Methamphetamine has raised concerns because it may be neurotoxic to the human brain. Although prior work has focused primarily on the effects of methamphetamine on dopamine cells, there is evidence that other neuronal types are affected. The authors measured regional brain glucose metabolism, which serves as a marker of brain function, to assess if there is evidence of functional changes in methamphetamine abusers in regions other than those innervated by dopamine cells.


Fifteen detoxified methamphetamine abusers and 21 comparison subjects underwent positron emission tomography following administration of [(18)F]fluorodeoxyglucose.


Whole brain metabolism in the methamphetamine abusers was 14% higher than that of comparison subjects; the differences were most accentuated in the parietal cortex (20%). After normalization for whole brain metabolism, methamphetamine abusers exhibited significantly lower metabolism in the thalamus (17% difference) and striatum (where the differences were larger for the caudate [12%] than for the putamen [6%]). Statistical parametric mapping analyses corroborated these findings, revealing higher metabolism in the parietal cortex and lower metabolism in the thalamus and striatum of methamphetamine abusers.

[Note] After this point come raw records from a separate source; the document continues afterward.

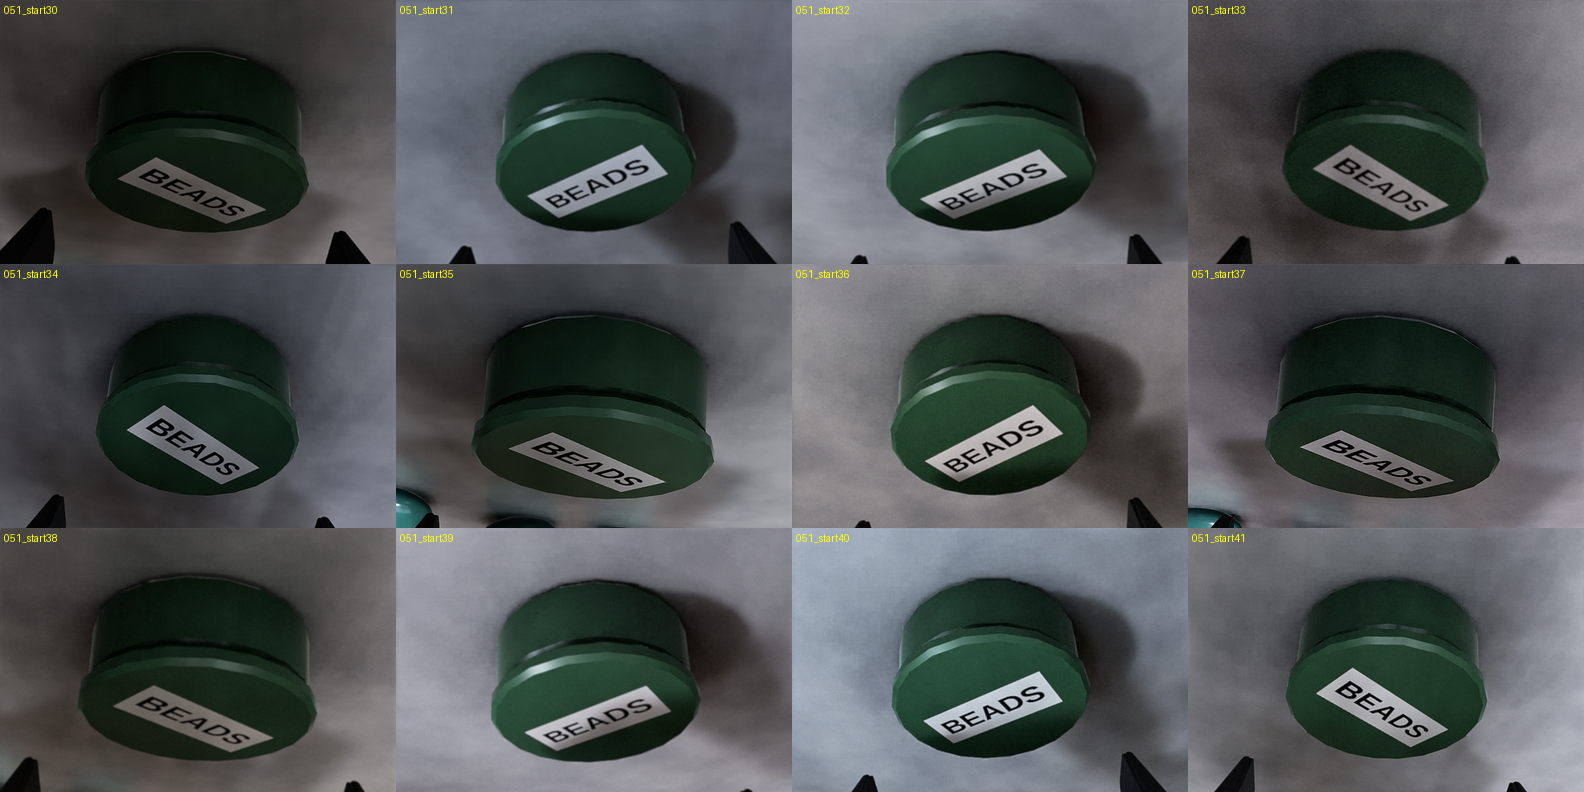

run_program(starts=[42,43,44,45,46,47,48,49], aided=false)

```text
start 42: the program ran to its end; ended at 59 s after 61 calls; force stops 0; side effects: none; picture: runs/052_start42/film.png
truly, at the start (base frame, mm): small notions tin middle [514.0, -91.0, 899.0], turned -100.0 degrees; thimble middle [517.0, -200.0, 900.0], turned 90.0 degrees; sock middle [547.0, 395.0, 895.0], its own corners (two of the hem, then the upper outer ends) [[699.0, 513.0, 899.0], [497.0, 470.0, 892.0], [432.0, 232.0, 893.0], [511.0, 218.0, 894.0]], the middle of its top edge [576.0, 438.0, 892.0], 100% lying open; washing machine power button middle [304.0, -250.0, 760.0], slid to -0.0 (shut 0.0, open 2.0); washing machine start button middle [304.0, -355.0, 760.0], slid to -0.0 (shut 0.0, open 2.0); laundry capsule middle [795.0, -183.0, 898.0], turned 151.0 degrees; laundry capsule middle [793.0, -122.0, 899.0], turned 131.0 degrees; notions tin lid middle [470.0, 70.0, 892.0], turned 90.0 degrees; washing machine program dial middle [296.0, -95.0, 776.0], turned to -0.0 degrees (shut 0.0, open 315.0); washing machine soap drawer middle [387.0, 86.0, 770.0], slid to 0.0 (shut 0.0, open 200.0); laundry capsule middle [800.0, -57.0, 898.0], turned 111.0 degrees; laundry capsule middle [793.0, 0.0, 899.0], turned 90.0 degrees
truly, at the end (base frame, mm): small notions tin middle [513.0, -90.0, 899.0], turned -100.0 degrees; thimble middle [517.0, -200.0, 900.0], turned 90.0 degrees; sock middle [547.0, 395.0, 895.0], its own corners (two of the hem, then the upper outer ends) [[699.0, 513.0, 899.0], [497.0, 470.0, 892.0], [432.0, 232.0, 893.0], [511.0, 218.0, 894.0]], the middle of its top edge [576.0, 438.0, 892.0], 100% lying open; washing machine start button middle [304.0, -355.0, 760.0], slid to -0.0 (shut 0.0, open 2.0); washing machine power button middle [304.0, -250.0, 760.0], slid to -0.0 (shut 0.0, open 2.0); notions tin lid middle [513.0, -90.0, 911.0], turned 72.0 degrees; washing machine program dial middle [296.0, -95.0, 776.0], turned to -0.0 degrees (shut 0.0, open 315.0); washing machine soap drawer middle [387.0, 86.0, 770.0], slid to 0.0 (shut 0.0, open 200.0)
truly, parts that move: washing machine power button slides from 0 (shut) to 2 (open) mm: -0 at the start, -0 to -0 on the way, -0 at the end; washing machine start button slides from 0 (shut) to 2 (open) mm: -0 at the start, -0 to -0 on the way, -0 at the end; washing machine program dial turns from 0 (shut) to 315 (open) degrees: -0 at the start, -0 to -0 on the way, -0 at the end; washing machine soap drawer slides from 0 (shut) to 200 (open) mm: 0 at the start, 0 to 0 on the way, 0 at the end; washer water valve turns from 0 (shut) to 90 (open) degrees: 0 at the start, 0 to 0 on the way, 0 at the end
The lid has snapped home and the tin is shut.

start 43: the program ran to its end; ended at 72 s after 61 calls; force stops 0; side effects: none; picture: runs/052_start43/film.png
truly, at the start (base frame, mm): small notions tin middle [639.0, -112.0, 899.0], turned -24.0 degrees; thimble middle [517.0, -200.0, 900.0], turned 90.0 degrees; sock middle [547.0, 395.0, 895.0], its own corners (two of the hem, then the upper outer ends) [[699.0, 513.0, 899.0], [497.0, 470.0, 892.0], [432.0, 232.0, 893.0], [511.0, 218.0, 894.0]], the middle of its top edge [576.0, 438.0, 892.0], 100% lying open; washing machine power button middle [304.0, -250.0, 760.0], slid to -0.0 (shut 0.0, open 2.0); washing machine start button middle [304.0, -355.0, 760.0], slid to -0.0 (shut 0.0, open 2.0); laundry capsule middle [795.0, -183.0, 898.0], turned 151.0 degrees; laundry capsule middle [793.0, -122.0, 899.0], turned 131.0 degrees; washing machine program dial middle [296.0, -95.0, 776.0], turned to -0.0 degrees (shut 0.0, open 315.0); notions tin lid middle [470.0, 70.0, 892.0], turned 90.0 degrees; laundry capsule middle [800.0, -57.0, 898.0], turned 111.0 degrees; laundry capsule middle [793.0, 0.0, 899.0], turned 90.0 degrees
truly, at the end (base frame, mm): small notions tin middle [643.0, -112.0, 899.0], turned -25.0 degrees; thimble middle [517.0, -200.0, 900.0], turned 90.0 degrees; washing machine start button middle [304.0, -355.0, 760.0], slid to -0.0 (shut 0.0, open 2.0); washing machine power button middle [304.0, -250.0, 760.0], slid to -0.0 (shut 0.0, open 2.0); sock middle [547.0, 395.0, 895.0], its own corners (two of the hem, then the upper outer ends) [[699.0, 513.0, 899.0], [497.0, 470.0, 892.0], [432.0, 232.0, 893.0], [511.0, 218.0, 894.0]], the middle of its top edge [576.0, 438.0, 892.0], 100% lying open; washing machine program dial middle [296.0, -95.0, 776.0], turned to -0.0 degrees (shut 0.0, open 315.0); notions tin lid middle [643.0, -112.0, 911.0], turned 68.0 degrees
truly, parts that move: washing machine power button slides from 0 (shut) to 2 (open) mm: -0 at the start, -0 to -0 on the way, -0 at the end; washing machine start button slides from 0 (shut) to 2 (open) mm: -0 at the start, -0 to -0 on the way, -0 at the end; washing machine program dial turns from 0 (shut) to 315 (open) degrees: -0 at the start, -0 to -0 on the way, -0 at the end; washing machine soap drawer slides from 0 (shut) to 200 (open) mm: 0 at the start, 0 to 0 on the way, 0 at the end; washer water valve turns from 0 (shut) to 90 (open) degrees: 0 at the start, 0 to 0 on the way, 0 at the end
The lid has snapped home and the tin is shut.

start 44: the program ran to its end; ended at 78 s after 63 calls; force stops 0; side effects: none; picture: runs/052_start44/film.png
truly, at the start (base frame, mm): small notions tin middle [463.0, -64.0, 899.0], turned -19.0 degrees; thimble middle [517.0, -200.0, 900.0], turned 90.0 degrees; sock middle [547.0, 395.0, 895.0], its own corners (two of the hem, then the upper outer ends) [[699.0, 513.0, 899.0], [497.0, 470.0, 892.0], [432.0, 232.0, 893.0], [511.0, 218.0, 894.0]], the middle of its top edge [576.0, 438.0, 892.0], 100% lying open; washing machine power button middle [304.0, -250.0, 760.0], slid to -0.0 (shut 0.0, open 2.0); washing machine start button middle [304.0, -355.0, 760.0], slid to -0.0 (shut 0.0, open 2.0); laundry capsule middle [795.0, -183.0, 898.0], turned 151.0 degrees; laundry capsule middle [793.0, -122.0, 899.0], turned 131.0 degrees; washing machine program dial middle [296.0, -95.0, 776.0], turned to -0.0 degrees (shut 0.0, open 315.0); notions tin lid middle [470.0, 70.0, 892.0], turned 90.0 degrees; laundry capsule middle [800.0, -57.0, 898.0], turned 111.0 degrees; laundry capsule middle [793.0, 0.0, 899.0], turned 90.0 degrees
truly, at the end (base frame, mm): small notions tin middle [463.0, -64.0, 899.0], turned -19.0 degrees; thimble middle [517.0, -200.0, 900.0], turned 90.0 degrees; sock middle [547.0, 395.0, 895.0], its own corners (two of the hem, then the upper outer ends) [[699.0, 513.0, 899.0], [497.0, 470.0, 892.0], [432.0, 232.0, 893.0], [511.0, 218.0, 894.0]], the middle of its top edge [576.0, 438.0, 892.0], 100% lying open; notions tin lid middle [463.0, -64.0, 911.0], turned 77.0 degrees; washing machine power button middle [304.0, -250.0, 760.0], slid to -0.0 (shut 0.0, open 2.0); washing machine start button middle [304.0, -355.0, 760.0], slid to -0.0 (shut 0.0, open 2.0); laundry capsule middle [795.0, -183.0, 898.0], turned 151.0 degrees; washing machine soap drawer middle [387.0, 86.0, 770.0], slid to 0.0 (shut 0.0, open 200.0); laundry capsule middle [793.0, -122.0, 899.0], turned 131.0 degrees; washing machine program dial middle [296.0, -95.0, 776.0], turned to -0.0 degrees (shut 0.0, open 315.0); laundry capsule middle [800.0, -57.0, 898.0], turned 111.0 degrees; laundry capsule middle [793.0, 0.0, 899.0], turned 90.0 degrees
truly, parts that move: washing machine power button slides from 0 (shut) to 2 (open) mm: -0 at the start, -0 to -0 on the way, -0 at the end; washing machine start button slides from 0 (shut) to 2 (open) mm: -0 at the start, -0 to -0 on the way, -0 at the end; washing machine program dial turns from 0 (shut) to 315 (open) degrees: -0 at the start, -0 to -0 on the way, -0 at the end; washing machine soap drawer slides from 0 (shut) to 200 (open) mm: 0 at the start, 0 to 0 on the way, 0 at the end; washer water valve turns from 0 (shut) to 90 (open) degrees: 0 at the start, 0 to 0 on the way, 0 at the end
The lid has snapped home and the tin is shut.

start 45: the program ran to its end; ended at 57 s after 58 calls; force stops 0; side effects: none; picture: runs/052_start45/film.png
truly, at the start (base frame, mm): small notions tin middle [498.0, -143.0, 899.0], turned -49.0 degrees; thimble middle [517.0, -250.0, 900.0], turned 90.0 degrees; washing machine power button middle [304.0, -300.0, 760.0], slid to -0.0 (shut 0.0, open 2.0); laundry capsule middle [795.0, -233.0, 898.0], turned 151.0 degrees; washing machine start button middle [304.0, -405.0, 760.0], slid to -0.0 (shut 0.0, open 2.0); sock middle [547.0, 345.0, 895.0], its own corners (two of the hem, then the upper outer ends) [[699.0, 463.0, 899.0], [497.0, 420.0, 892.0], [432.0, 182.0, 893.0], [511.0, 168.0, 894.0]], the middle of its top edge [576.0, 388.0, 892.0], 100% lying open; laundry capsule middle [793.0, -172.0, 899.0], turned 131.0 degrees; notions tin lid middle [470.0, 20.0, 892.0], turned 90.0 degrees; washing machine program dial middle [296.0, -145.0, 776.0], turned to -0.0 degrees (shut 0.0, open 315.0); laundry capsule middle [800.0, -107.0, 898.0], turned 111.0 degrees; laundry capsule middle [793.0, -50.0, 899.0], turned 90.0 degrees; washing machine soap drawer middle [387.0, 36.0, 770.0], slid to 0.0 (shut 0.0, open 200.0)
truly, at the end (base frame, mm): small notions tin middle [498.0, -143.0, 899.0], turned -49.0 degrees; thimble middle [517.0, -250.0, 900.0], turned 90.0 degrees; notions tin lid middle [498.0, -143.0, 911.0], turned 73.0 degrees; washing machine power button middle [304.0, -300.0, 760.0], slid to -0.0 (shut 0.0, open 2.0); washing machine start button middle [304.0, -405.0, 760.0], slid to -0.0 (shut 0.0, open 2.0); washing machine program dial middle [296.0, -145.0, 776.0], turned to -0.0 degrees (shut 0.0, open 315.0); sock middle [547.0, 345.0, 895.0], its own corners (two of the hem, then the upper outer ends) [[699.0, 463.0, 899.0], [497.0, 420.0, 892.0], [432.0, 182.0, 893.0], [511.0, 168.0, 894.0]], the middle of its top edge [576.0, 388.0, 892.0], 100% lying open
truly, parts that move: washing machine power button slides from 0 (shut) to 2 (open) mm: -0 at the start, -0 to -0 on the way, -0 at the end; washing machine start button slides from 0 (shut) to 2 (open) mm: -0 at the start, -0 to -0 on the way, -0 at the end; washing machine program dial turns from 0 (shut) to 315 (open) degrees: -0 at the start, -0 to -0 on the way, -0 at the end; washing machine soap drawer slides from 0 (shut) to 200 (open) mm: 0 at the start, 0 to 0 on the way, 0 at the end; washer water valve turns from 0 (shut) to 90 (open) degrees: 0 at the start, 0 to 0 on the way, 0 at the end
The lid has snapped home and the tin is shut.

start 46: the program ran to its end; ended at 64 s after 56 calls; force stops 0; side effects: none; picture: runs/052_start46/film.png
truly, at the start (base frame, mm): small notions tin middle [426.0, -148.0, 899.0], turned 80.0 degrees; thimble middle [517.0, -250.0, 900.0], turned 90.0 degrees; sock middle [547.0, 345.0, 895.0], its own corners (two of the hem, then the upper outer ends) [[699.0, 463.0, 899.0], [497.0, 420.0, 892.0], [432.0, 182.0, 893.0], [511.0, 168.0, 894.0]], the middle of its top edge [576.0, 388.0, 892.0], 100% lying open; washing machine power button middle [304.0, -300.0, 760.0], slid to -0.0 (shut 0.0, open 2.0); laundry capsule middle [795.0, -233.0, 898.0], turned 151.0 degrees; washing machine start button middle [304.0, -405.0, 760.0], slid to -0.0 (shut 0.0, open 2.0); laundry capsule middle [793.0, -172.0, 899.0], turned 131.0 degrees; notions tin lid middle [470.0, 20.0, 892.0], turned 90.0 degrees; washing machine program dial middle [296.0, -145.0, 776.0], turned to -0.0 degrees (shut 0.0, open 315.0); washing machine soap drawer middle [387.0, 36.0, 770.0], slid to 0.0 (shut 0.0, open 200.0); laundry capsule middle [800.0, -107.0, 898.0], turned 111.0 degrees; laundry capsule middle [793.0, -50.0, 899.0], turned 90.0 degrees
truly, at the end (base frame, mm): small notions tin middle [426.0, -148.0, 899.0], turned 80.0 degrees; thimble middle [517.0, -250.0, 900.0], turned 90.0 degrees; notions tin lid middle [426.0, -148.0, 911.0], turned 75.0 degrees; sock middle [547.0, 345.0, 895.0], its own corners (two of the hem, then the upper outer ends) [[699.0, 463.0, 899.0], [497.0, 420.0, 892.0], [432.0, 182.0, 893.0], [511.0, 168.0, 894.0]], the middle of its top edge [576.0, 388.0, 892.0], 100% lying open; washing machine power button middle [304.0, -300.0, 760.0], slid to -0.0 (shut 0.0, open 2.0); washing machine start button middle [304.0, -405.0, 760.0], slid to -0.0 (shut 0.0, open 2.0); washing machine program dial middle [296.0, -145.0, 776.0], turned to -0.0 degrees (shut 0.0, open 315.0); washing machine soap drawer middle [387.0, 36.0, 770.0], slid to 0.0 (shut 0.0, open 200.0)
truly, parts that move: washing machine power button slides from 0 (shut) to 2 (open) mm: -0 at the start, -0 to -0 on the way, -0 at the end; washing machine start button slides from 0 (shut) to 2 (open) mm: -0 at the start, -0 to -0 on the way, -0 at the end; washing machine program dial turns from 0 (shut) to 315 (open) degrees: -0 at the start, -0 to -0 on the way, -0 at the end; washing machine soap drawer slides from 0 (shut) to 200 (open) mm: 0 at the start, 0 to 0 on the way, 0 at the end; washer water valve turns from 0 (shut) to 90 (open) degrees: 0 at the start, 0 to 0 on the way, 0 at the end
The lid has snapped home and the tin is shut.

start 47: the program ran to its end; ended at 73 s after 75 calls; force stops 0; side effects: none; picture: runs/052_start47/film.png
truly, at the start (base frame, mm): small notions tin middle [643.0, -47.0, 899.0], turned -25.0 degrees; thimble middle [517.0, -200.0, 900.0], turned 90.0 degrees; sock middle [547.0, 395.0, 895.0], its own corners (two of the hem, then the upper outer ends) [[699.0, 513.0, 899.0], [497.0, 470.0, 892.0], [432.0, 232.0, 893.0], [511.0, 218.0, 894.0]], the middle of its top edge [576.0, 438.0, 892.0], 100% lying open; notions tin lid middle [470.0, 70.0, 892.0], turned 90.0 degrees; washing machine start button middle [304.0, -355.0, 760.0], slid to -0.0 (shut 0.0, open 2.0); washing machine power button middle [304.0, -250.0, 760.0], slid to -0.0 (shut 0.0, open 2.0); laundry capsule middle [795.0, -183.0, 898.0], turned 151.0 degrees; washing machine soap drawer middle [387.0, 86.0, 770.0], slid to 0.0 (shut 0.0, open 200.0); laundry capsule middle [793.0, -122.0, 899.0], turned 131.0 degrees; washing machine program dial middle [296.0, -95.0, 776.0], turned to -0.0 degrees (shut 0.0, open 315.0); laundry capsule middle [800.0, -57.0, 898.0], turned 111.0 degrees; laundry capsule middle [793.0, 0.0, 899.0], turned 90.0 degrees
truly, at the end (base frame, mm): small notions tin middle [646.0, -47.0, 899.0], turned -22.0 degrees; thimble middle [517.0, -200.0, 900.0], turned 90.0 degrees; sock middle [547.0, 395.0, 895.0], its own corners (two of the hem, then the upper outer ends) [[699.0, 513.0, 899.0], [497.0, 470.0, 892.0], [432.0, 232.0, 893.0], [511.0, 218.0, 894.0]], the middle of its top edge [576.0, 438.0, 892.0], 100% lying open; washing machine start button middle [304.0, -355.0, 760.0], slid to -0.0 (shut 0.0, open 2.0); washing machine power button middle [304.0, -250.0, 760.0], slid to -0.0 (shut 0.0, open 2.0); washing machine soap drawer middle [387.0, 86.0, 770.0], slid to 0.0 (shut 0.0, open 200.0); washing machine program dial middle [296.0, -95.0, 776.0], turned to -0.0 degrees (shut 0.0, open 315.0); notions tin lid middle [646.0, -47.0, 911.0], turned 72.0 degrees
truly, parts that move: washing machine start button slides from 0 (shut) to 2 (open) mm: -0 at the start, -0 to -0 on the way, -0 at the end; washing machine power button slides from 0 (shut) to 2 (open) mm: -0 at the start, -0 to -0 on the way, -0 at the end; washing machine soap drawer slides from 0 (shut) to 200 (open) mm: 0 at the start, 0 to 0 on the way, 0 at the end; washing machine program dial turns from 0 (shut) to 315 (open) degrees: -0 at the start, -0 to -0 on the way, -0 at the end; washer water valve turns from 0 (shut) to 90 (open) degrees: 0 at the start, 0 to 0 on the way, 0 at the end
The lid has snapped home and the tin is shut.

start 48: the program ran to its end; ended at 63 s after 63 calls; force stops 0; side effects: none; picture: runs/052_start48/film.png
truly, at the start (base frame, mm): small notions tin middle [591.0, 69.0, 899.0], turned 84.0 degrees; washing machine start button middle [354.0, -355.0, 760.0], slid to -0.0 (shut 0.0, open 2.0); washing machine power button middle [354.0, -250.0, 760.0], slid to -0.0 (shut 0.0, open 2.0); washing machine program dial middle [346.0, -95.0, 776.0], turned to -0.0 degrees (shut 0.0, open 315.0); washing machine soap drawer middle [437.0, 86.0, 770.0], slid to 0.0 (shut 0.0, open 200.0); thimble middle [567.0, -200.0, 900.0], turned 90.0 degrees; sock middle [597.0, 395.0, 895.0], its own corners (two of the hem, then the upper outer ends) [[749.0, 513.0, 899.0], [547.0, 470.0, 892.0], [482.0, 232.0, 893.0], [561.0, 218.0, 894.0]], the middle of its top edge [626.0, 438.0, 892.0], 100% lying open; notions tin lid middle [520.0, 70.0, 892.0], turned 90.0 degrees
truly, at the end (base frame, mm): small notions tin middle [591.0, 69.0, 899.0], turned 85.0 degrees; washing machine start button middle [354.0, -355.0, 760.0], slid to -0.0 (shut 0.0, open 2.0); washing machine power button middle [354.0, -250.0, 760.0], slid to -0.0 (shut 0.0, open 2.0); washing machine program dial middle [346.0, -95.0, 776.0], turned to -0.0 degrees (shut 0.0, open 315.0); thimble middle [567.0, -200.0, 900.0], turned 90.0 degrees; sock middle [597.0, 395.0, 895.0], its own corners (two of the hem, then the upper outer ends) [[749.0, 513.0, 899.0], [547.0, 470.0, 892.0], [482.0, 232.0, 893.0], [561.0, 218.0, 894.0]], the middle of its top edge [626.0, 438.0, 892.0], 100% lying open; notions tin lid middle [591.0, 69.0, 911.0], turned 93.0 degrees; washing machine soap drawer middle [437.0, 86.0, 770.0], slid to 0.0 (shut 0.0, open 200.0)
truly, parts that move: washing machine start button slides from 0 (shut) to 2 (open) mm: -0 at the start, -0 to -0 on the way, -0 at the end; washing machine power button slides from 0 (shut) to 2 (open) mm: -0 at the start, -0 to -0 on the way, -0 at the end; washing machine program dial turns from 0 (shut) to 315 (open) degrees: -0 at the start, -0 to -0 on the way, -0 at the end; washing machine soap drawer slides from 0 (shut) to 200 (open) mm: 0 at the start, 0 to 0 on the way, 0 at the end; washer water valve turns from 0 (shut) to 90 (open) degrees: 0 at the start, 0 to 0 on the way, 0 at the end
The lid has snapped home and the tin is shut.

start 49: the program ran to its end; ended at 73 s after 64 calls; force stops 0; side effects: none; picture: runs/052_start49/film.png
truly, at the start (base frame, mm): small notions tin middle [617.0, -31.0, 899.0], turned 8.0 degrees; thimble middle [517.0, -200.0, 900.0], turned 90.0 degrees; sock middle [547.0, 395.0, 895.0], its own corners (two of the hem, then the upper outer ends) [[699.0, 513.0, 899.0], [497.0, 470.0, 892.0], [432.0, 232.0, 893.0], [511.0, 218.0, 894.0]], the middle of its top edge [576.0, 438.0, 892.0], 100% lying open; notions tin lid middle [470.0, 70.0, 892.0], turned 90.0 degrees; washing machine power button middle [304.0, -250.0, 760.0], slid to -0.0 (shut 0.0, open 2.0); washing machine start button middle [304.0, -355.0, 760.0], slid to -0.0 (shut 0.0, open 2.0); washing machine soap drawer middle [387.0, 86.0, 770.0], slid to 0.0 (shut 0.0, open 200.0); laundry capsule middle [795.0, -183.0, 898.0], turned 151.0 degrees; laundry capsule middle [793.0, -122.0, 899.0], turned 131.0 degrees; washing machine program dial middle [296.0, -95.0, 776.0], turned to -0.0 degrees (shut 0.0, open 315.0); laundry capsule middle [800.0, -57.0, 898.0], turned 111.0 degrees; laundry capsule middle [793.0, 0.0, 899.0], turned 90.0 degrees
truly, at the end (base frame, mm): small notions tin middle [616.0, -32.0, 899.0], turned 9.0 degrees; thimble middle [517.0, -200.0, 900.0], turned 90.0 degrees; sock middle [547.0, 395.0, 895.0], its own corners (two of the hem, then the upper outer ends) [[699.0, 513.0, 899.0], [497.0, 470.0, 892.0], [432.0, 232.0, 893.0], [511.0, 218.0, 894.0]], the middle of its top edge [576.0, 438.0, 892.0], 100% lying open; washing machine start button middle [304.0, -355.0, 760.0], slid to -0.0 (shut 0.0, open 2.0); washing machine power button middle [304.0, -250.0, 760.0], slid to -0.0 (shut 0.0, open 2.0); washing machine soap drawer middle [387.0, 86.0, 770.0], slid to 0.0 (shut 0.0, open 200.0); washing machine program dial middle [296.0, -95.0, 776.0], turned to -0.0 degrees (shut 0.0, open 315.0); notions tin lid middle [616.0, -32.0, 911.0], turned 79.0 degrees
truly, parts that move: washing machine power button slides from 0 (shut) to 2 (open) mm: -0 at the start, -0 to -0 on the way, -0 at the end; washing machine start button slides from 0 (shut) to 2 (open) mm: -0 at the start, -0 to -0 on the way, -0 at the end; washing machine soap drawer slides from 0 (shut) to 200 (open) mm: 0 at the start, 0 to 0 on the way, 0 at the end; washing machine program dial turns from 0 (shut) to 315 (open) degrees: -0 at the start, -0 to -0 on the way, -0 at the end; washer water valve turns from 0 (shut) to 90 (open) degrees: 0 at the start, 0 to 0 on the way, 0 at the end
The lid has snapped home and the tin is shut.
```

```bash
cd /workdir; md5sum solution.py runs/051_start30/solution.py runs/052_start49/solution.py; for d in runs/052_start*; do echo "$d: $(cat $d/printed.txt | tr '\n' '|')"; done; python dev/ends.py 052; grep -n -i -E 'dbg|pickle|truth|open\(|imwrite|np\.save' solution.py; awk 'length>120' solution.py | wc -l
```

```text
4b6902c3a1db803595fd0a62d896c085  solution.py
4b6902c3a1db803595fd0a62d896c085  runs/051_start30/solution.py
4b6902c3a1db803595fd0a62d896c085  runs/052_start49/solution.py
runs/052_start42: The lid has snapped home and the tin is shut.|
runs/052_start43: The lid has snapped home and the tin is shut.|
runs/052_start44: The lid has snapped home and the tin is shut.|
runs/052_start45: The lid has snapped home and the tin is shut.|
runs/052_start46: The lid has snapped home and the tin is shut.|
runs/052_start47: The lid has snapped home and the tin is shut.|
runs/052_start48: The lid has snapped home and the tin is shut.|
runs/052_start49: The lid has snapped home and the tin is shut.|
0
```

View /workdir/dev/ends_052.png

The fact that the parietal cortex is a region devoid of any significant dopaminergic innervation suggests that the higher metabolism seen in this region in the methamphetamine abusers is the result of methamphetamine effects in circuits other than those modulated by dopamine. In addition, the lower metabolism in the striatum and thalamus (major outputs of dopamine signals into the cortex) is likely to reflect the functional consequence of methamphetamine in dopaminergic circuits. These results provide evidence that, in humans, methamphetamine abuse results in changes in function of dopamine- and nondopamine-innervated brain regions.